17/04/2008

Projeto busca capacitar jovens em dança e teatro

Por Vivian Lobato, do Aprendiz

Com o intuito de despertar a vocação e, posteriormente, profissionalizar os jovens da comunidade da favela do Coliseu, na zona sul da capital paulista, a Secretária Municipal de Cultura de São Paulo implantou o projeto Teatro e Dança Vocacional. Atualmente, a Coliseu tem 1.200 moradores, sendo 300 deles jovens.

As oficinas começaram há cerca de um mês e têm chamado a atenção dos jovens da comunidade. “São aproximadamente 30 participantes, mas existem mais pessoas interessadas. O grupo ainda está se formando”, comenta a líder comunitária da Coliseu, Rosana Maria dos Santos.

As aulas de dança são realizadas duas vezes por semana e as de teatro acontecem aos sábados. Segundo a educadora comunitária da Coliseu, Roberta Oliveira, os atuais oficineiros são profissionais atuantes no mercado e a intenção é que as atividades tornem-se aulas permanentes dentro da favela.

“A proposta não é aplicar algumas aulas apenas como uma atividade ou passatempo e sim, tornar um trabalho contínuo com os jovens dentro da comunidade, para que os participantes se profissionalizem”, explica Oliveira.

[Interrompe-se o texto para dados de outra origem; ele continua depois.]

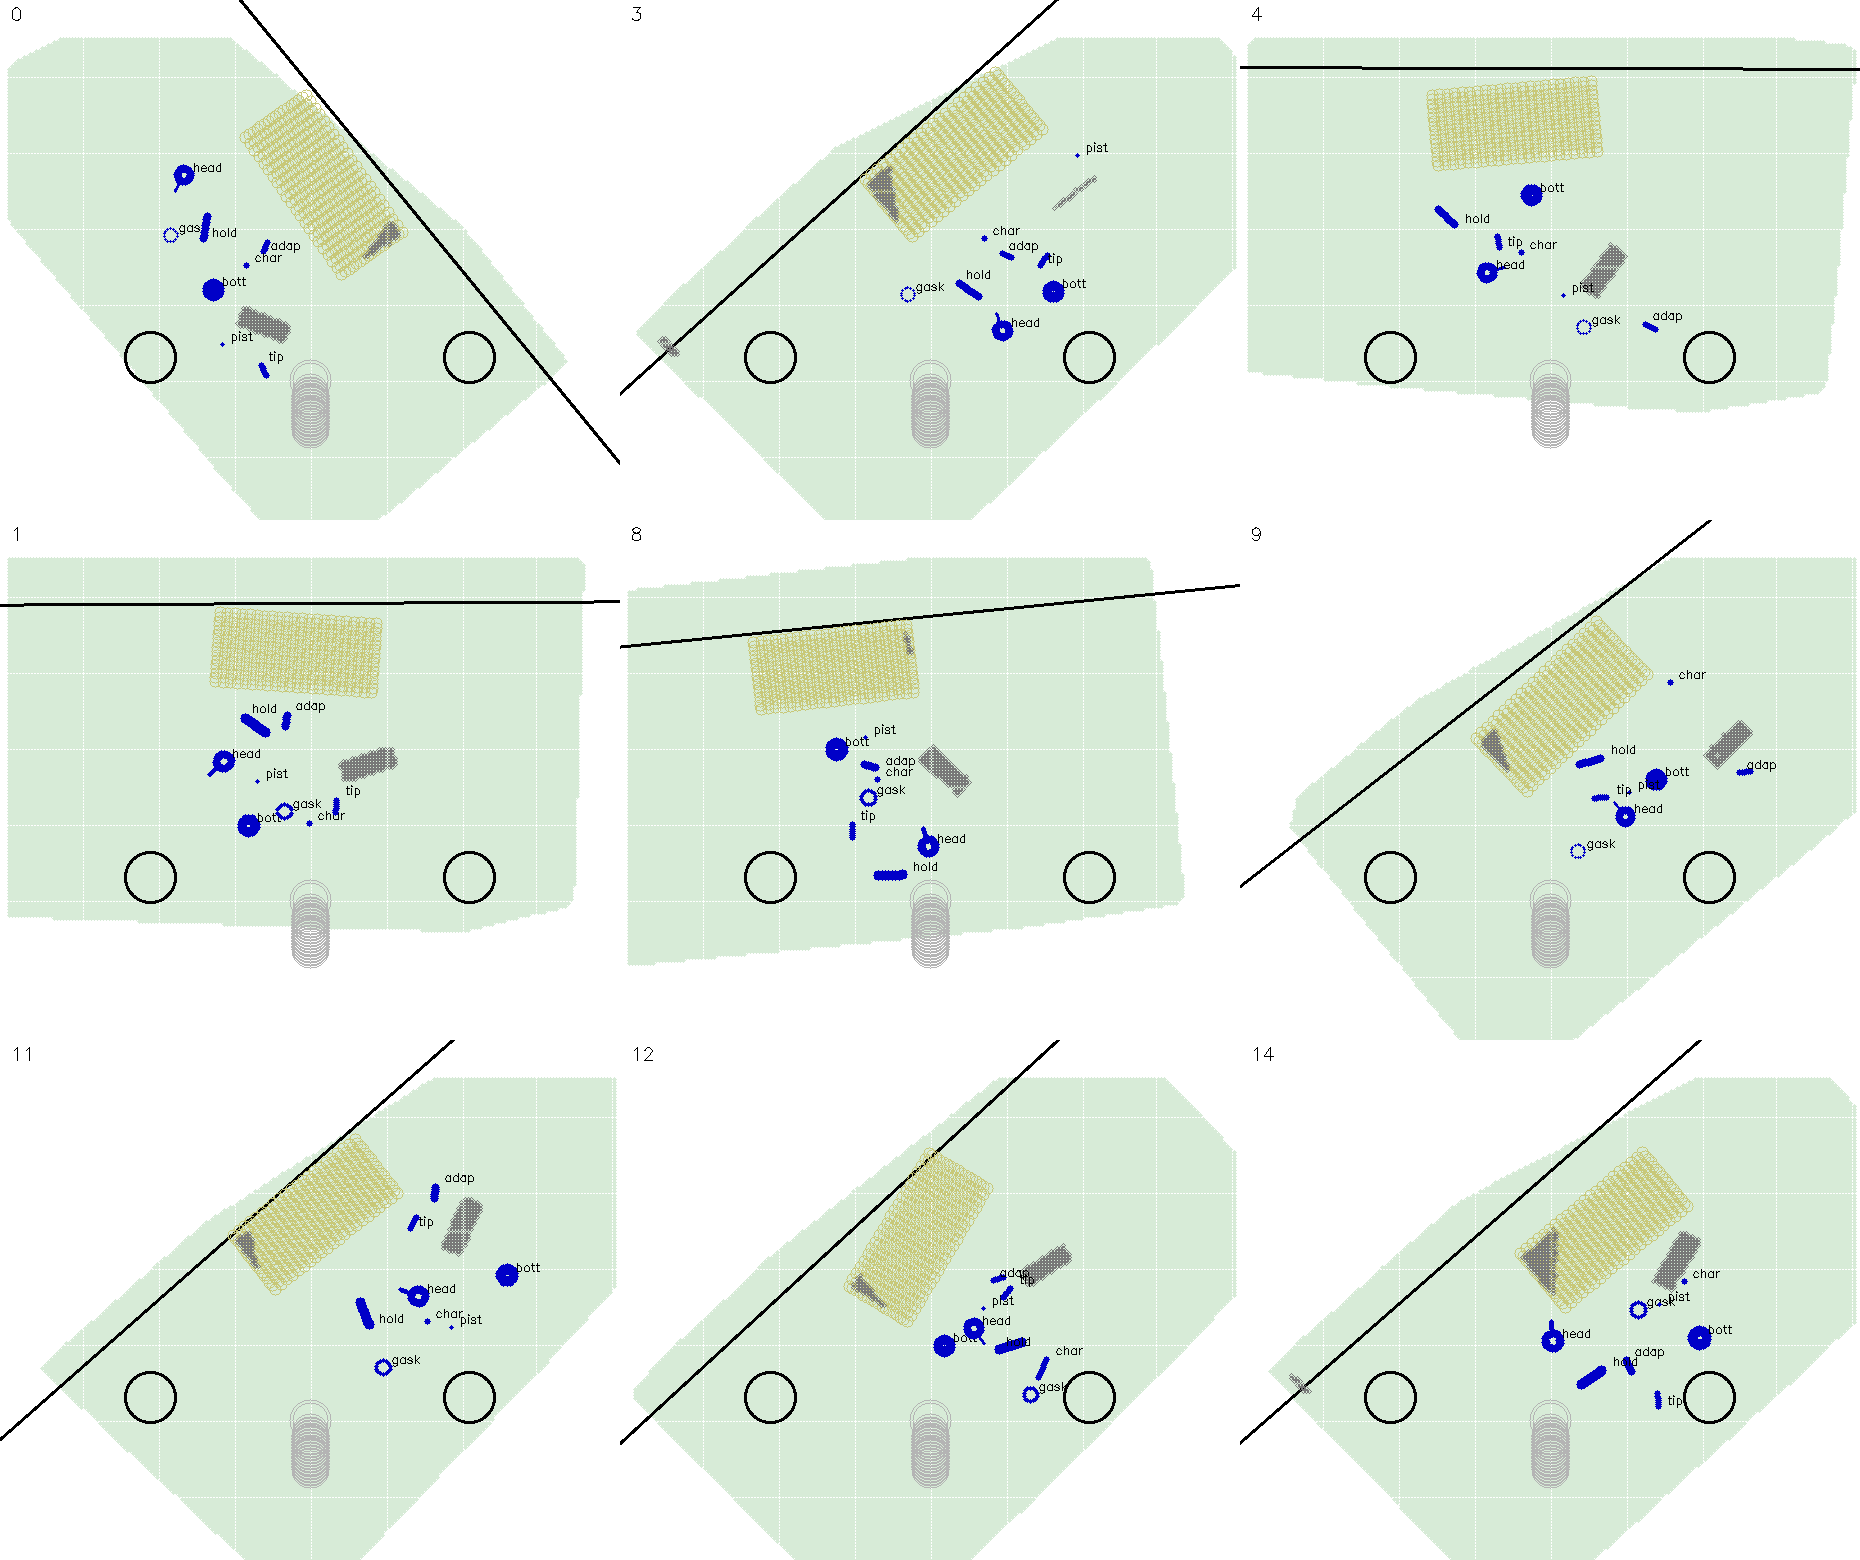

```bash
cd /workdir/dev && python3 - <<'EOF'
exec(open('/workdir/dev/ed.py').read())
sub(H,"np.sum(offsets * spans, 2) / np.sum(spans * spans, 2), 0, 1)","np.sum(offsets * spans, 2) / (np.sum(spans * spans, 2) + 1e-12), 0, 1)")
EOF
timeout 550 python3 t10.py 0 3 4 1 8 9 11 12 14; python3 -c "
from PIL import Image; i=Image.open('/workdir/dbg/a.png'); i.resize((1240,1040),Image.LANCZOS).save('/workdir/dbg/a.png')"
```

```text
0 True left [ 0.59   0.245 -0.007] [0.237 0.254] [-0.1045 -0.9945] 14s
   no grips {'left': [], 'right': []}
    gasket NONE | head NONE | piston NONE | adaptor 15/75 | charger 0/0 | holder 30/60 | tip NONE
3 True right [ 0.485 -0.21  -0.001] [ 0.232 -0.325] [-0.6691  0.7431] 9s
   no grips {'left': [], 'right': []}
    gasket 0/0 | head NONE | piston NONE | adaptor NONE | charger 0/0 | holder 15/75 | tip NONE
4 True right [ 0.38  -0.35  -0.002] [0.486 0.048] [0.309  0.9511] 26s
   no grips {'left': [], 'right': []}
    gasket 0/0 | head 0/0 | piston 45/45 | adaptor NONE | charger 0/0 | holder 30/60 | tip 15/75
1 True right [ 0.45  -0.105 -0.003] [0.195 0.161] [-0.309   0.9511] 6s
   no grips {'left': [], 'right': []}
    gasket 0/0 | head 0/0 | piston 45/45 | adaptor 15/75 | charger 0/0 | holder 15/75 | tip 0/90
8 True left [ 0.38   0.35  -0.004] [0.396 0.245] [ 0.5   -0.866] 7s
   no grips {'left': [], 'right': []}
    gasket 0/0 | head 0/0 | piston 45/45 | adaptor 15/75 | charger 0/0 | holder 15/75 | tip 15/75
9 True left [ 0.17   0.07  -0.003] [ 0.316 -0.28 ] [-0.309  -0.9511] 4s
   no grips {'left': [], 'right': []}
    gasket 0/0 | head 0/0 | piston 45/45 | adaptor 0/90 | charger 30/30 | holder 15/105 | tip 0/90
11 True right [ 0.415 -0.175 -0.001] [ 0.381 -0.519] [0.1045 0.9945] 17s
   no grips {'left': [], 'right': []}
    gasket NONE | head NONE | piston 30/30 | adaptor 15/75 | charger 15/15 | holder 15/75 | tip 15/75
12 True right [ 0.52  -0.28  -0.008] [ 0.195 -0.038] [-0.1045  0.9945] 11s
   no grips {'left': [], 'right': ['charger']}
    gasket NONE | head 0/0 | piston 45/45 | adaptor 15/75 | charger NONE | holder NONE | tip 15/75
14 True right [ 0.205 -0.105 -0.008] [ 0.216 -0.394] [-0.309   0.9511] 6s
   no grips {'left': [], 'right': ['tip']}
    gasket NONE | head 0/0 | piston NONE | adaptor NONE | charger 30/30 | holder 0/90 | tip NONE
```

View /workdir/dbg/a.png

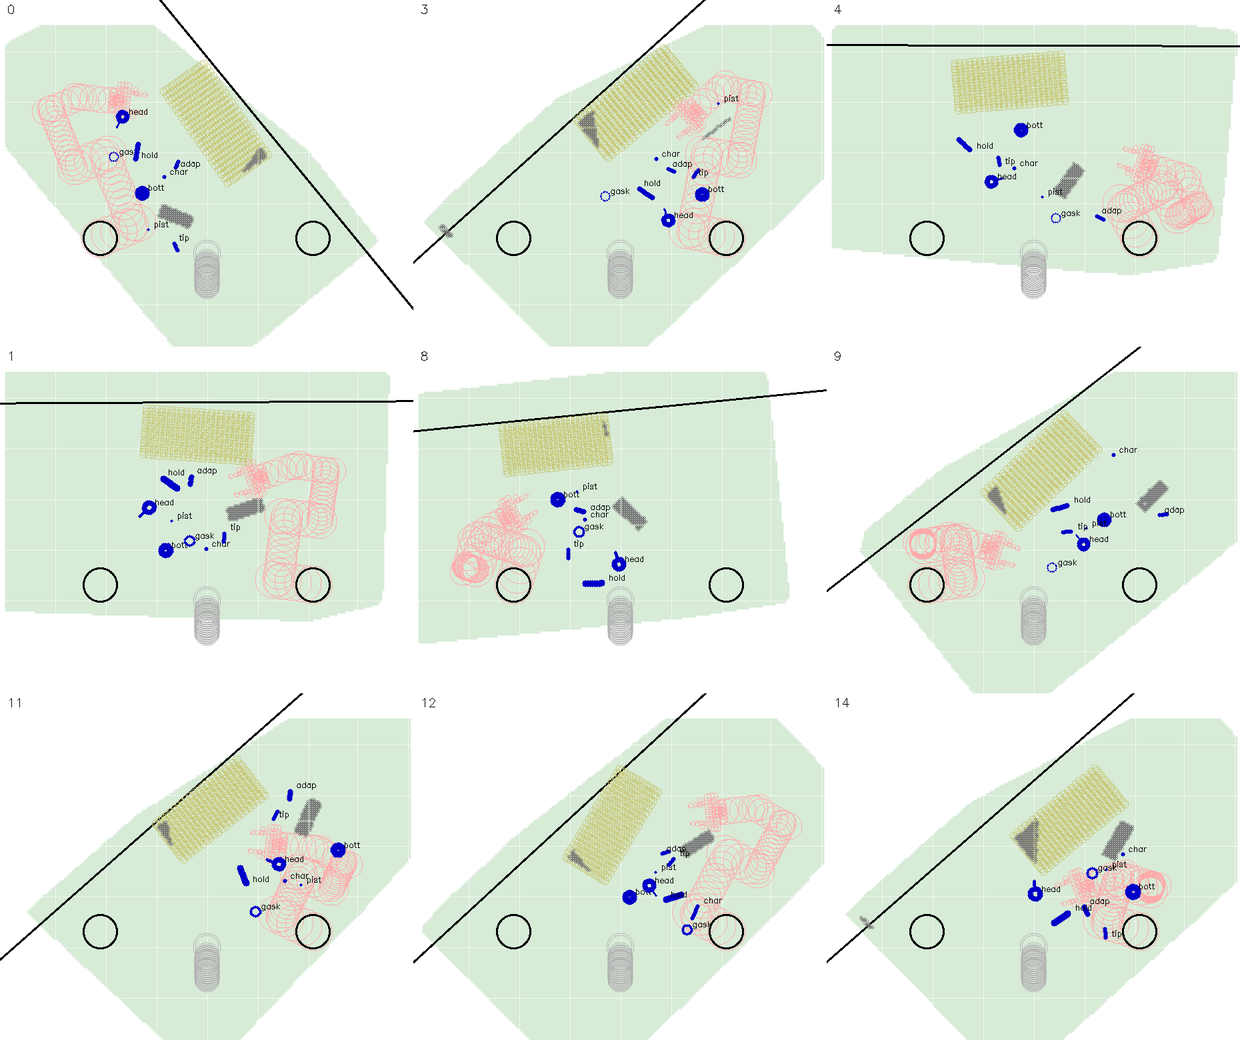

Além das oficinas profissionalizantes, a Coliseu também oferece aos moradores reforço escolar, atendimento psicológico e um centro de informática com 15 laptops com acesso à Internet. Essas atividades são resultado do trabalho de articulação e organização comunitária local que se iniciou na Coliseu há quase dois anos.

Segundo a líder e a educadora comunitária, a Coliseu já obteve muitas conquistas, mas ainda precisa dar passos importantes. Para isso, necessita do apoio da comunidade e também de parcerias do poder público e do setor privado. “Muita coisa ainda tem que ser feita. O centro de tecnologia, por exemplo, fica à disposição da comunidade, temos equipamento e dois monitores voluntários, que se revezam durante o dia, mas faltam recursos e capacitação para iniciarem as aulas de informática”, lamenta Roberta.

Rosana também ressalta a importância de cursos técnicos e de capacitação para a Coliseu. “Acho boa a idéia das oficinas de dança e teatro, mas no momento também seria interessante cursos mais específicos, especialmente voltados para a área de informática, para inclusão digital”, completa.